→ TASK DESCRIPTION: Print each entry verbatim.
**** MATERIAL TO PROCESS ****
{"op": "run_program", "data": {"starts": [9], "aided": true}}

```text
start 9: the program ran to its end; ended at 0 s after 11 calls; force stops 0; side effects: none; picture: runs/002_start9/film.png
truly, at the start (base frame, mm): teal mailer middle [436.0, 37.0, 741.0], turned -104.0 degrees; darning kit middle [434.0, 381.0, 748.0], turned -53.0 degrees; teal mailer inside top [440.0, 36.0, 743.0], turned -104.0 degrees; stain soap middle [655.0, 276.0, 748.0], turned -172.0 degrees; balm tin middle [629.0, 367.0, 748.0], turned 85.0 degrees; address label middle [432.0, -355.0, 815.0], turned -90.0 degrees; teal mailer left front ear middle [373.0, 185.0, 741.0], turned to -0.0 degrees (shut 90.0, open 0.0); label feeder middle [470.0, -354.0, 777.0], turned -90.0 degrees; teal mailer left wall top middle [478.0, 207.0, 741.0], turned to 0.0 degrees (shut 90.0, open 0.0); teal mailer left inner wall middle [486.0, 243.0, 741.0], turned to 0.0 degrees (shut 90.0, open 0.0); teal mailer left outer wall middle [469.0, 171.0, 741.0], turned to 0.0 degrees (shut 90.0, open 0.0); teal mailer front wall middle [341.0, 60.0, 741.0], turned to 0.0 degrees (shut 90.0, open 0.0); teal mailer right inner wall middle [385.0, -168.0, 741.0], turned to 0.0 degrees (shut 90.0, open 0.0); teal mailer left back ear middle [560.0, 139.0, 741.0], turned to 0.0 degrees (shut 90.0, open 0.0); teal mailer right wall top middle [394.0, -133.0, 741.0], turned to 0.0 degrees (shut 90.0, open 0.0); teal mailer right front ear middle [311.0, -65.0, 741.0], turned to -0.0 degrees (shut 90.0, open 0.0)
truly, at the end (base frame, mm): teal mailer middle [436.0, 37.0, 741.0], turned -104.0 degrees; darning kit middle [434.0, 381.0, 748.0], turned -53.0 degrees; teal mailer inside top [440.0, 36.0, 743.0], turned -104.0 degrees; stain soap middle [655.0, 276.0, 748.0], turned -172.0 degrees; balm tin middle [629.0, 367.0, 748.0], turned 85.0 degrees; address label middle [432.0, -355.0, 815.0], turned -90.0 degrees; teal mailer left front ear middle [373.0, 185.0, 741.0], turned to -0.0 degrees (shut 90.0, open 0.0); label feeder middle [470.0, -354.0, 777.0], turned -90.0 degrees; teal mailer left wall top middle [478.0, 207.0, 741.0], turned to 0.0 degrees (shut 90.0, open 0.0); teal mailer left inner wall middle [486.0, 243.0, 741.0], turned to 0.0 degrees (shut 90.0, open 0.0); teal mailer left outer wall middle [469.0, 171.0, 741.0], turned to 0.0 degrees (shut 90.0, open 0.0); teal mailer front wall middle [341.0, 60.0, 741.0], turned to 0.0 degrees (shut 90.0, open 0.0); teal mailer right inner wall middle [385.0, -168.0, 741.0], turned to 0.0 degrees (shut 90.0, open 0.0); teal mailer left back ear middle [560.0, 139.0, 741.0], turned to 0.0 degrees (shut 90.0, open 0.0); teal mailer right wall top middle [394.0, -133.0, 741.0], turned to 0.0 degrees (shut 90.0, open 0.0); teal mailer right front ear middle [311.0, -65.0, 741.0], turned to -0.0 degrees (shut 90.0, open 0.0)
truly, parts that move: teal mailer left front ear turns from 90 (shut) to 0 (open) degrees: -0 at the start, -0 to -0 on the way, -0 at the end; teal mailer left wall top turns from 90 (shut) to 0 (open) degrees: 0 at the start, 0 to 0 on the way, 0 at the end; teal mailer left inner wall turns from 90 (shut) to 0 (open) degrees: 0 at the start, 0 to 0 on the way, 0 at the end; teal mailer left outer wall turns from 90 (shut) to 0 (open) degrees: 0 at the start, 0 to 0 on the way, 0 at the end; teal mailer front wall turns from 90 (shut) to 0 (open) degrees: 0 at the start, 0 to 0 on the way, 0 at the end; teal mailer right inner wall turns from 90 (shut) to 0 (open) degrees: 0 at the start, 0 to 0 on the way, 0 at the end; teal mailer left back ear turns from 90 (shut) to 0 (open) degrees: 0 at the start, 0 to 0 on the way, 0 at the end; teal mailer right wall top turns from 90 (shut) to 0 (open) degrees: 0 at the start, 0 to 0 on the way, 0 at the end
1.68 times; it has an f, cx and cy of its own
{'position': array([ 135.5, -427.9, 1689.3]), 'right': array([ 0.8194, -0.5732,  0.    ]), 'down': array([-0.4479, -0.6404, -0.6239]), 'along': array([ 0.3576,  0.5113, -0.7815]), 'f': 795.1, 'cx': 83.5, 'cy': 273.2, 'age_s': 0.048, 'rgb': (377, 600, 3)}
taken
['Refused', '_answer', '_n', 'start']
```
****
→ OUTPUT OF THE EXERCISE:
{"op": "run_program", "data": {"starts": [9], "aided": true}}

```text
start 9: the program ran to its end; ended at 0 s after 11 calls; force stops 0; side effects: none; picture: runs/002_start9/film.png
truly, at the start (base frame, mm): teal mailer middle [436.0, 37.0, 741.0], turned -104.0 degrees; darning kit middle [434.0, 381.0, 748.0], turned -53.0 degrees; teal mailer inside top [440.0, 36.0, 743.0], turned -104.0 degrees; stain soap middle [655.0, 276.0, 748.0], turned -172.0 degrees; balm tin middle [629.0, 367.0, 748.0], turned 85.0 degrees; address label middle [432.0, -355.0, 815.0], turned -90.0 degrees; teal mailer left front ear middle [373.0, 185.0, 741.0], turned to -0.0 degrees (shut 90.0, open 0.0); label feeder middle [470.0, -354.0, 777.0], turned -90.0 degrees; teal mailer left wall top middle [478.0, 207.0, 741.0], turned to 0.0 degrees (shut 90.0, open 0.0); teal mailer left inner wall middle [486.0, 243.0, 741.0], turned to 0.0 degrees (shut 90.0, open 0.0); teal mailer left outer wall middle [469.0, 171.0, 741.0], turned to 0.0 degrees (shut 90.0, open 0.0); teal mailer front wall middle [341.0, 60.0, 741.0], turned to 0.0 degrees (shut 90.0, open 0.0); teal mailer right inner wall middle [385.0, -168.0, 741.0], turned to 0.0 degrees (shut 90.0, open 0.0); teal mailer left back ear middle [560.0, 139.0, 741.0], turned to 0.0 degrees (shut 90.0, open 0.0); teal mailer right wall top middle [394.0, -133.0, 741.0], turned to 0.0 degrees (shut 90.0, open 0.0); teal mailer right front ear middle [311.0, -65.0, 741.0], turned to -0.0 degrees (shut 90.0, open 0.0)
truly, at the end (base frame, mm): teal mailer middle [436.0, 37.0, 741.0], turned -104.0 degrees; darning kit middle [434.0, 381.0, 748.0], turned -53.0 degrees; teal mailer inside top [440.0, 36.0, 743.0], turned -104.0 degrees; stain soap middle [655.0, 276.0, 748.0], turned -172.0 degrees; balm tin middle [629.0, 367.0, 748.0], turned 85.0 degrees; address label middle [432.0, -355.0, 815.0], turned -90.0 degrees; teal mailer left front ear middle [373.0, 185.0, 741.0], turned to -0.0 degrees (shut 90.0, open 0.0); label feeder middle [470.0, -354.0, 777.0], turned -90.0 degrees; teal mailer left wall top middle [478.0, 207.0, 741.0], turned to 0.0 degrees (shut 90.0, open 0.0); teal mailer left inner wall middle [486.0, 243.0, 741.0], turned to 0.0 degrees (shut 90.0, open 0.0); teal mailer left outer wall middle [469.0, 171.0, 741.0], turned to 0.0 degrees (shut 90.0, open 0.0); teal mailer front wall middle [341.0, 60.0, 741.0], turned to 0.0 degrees (shut 90.0, open 0.0); teal mailer right inner wall middle [385.0, -168.0, 741.0], turned to 0.0 degrees (shut 90.0, open 0.0); teal mailer left back ear middle [560.0, 139.0, 741.0], turned to 0.0 degrees (shut 90.0, open 0.0); teal mailer right wall top middle [394.0, -133.0, 741.0], turned to 0.0 degrees (shut 90.0, open 0.0); teal mailer right front ear middle [311.0, -65.0, 741.0], turned to -0.0 degrees (shut 90.0, open 0.0)
truly, parts that move: teal mailer left front ear turns from 90 (shut) to 0 (open) degrees: -0 at the start, -0 to -0 on the way, -0 at the end; teal mailer left wall top turns from 90 (shut) to 0 (open) degrees: 0 at the start, 0 to 0 on the way, 0 at the end; teal mailer left inner wall turns from 90 (shut) to 0 (open) degrees: 0 at the start, 0 to 0 on the way, 0 at the end; teal mailer left outer wall turns from 90 (shut) to 0 (open) degrees: 0 at the start, 0 to 0 on the way, 0 at the end; teal mailer front wall turns from 90 (shut) to 0 (open) degrees: 0 at the start, 0 to 0 on the way, 0 at the end; teal mailer right inner wall turns from 90 (shut) to 0 (open) degrees: 0 at the start, 0 to 0 on the way, 0 at the end; teal mailer left back ear turns from 90 (shut) to 0 (open) degrees: 0 at the start, 0 to 0 on the way, 0 at the end; teal mailer right wall top turns from 90 (shut) to 0 (open) degrees: 0 at the start, 0 to 0 on the way, 0 at the end
1.68 times; it has an f, cx and cy of its own
{'position': array([ 135.5, -427.9, 1689.3]), 'right': array([ 0.8194, -0.5732,  0.    ]), 'down': array([-0.4479, -0.6404, -0.6239]), 'along': array([ 0.3576,  0.5113, -0.7815]), 'f': 795.1, 'cx': 83.5, 'cy': 273.2, 'age_s': 0.048, 'rgb': (377, 600, 3)}
taken
['Refused', '_answer', '_n', 'start']
```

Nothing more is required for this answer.